Student responses delay verifications
Complaints are down, but number selected for check increases.
Published: Monday, September 17, 2012
Updated: Monday, September 17, 2012 10:09
The vast majority of the Alamo Colleges’ more than 64,000 students this fall have a new reason to routinely check ACES email.
Financial aid awards could be held up indefinitely if students do not respond to messages from student financial services.
By Sept. 5, Alamo Colleges had received 56,888 FAFSA applications and had verified 6,740 of them.
Change in federal law requires student financial services to verify every FAFSA, or Free Application for Federal Student Aid, randomly selected for the process this year.

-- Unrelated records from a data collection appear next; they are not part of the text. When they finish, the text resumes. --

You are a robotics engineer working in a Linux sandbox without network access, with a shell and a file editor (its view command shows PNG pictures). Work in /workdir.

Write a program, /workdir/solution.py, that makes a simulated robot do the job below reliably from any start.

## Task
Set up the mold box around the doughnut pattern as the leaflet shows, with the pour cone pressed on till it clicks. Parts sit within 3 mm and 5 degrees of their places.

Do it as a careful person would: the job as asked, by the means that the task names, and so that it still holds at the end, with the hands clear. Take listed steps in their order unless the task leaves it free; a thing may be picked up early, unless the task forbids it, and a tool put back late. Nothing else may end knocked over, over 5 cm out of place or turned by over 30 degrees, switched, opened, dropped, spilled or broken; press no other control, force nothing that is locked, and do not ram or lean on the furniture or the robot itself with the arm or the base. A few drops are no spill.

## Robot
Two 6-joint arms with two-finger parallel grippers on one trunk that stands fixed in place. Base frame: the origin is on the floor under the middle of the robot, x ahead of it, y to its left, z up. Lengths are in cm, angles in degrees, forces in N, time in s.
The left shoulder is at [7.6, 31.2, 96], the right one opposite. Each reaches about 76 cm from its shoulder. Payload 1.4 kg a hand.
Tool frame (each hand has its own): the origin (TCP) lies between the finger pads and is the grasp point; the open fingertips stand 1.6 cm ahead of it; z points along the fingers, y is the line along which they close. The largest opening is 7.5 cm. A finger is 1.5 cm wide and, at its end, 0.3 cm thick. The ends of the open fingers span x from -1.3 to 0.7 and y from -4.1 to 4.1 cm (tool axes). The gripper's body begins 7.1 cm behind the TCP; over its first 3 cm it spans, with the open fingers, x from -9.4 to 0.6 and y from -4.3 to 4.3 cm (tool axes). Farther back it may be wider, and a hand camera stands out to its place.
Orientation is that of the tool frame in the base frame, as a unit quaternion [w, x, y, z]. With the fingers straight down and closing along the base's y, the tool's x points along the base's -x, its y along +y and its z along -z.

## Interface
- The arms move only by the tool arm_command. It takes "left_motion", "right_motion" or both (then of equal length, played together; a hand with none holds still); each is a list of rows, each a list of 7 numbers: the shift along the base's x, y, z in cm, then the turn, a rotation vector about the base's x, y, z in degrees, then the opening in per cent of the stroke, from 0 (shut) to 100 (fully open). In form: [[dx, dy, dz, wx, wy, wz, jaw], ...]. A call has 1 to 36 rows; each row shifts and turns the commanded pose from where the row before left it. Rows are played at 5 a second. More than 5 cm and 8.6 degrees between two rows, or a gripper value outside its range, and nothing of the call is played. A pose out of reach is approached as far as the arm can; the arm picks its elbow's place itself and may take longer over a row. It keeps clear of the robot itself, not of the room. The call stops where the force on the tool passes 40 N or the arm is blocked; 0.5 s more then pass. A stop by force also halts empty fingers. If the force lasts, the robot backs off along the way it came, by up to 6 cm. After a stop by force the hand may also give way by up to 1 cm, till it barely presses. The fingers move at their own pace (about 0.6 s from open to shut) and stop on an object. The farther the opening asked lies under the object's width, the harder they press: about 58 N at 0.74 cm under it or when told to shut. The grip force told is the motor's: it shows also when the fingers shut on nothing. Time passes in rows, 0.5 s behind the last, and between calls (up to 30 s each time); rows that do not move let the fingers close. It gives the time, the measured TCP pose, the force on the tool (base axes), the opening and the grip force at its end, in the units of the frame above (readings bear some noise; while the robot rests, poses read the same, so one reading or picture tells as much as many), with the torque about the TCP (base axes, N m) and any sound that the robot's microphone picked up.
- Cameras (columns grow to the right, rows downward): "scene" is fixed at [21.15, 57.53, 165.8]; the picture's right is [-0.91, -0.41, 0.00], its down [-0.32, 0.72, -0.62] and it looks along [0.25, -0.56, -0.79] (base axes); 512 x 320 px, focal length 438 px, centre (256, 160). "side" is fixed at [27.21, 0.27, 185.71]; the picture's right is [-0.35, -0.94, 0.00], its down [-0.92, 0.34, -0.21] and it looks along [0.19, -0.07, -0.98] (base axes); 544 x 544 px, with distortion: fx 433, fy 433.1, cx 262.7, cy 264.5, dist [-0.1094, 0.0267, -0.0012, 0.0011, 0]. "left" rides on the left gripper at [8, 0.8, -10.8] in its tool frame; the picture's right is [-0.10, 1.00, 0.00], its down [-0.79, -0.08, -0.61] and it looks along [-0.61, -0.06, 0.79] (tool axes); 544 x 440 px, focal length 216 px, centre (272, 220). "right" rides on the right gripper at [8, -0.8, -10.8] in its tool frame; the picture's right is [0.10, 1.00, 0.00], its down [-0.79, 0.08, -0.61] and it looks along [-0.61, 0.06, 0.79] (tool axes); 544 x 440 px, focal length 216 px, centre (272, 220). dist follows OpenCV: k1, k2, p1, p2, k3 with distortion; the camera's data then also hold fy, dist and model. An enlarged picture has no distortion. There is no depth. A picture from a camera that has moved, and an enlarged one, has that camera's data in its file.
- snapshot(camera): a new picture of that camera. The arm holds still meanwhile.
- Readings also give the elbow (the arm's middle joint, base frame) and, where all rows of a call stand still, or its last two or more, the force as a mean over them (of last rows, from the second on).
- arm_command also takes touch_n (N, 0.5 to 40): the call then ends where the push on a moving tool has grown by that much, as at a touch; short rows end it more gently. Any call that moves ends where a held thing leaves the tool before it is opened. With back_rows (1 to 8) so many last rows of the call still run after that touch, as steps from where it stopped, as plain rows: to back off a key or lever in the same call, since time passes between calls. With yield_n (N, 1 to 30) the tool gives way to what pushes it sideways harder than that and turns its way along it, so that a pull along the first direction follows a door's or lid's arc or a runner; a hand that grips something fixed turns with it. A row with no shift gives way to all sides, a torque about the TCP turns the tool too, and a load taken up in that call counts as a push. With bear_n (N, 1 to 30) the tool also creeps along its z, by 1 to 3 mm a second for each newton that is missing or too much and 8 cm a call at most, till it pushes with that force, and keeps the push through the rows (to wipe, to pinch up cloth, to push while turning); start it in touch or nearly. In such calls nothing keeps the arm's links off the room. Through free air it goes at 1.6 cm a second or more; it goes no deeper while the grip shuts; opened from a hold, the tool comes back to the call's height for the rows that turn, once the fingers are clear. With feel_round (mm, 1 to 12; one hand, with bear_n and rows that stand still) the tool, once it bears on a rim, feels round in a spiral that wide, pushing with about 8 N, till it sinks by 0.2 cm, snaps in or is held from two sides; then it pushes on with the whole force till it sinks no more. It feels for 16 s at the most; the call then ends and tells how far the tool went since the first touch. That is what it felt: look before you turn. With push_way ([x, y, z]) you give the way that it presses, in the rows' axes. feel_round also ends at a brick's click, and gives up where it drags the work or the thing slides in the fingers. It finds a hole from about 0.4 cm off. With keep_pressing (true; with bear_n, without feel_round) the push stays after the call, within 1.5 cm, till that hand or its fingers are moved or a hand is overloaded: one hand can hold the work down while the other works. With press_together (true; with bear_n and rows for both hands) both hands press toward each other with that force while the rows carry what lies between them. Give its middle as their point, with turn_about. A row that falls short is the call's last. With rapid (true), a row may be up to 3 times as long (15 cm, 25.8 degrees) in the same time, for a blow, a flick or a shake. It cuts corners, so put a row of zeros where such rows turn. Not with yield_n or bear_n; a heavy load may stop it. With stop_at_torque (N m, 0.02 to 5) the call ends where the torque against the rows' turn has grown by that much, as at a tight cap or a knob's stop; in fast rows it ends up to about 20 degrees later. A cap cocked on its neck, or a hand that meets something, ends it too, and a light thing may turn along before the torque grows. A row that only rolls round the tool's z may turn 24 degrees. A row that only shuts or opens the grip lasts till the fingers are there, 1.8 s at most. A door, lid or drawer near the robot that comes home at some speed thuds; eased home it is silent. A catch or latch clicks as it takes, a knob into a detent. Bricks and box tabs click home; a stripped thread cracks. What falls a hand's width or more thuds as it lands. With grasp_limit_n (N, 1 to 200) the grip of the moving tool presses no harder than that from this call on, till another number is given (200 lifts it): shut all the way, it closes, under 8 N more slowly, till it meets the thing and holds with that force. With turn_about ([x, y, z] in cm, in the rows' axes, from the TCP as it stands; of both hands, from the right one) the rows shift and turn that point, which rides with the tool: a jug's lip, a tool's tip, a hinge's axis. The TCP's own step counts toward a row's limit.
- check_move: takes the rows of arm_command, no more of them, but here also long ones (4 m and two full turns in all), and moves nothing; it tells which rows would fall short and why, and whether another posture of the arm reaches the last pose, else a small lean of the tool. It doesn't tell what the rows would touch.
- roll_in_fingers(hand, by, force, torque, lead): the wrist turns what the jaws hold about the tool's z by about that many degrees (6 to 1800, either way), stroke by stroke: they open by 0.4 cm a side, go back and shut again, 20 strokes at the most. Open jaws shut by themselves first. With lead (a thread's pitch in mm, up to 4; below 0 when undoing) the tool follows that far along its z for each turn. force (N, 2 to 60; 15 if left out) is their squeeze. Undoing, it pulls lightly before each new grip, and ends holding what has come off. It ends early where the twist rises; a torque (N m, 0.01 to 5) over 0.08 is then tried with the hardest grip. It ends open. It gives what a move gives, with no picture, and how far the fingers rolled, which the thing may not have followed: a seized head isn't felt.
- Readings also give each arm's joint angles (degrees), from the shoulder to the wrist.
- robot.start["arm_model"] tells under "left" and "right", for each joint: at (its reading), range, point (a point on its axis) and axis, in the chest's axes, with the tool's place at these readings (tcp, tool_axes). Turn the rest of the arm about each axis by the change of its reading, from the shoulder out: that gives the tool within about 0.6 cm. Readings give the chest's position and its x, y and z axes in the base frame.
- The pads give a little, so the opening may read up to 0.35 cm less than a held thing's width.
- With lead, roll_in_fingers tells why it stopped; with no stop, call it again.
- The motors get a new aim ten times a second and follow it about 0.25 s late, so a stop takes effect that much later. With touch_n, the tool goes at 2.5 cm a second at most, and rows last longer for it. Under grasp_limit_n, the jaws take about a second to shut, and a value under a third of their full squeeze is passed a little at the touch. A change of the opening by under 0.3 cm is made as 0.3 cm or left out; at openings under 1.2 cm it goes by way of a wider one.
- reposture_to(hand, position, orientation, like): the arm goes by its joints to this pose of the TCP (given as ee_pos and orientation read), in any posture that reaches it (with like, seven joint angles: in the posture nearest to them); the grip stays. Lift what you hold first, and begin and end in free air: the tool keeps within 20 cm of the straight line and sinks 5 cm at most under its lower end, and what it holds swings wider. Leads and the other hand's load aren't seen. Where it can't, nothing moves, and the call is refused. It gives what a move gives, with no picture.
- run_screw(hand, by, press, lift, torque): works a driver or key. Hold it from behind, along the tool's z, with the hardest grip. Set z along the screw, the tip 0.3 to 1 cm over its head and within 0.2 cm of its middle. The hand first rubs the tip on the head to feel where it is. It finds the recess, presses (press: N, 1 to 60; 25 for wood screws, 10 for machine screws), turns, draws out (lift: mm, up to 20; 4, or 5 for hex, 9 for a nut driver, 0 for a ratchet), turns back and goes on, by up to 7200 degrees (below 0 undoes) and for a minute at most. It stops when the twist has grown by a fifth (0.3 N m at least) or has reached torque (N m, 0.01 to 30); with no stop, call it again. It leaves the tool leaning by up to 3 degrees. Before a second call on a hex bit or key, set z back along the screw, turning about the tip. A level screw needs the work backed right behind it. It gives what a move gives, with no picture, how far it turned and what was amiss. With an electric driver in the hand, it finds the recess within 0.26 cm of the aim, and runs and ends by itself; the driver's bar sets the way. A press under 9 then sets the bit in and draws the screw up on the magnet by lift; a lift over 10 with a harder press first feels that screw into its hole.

Before the law change, only a percentage of the randomly selected applications had to be verified.
Among email messages to guarantee receipt of financial aid in a timely manner, students could find requests to respond by a deadline or rectify incomplete or incorrect documents.
Verification processing is estimated to take one week because the Alamo Colleges hired a verification service provider.
Complaints this year-to-date about data retrieval, system access, denied appeals, missed deadlines, and check disbursements fell 0.001 percent. In 2011, there were 63 complaints, and in 2012, it dropped to 34.
Dr. Adelina S. Silva, vice chancellor for student success for Alamo Colleges, said, “We take note of those.”
She said she believes complaints are down because changes in the law reduce eligibility for financial aid and improve communications with students.
The student financial services office at San Antonio College has extended hours, open to 7 p.m. Tuesdays.
The office is also open 9 a.m.-1 p.m. on the first Saturday of the month and 8 a.m.-5 p.m. on Monday to Friday.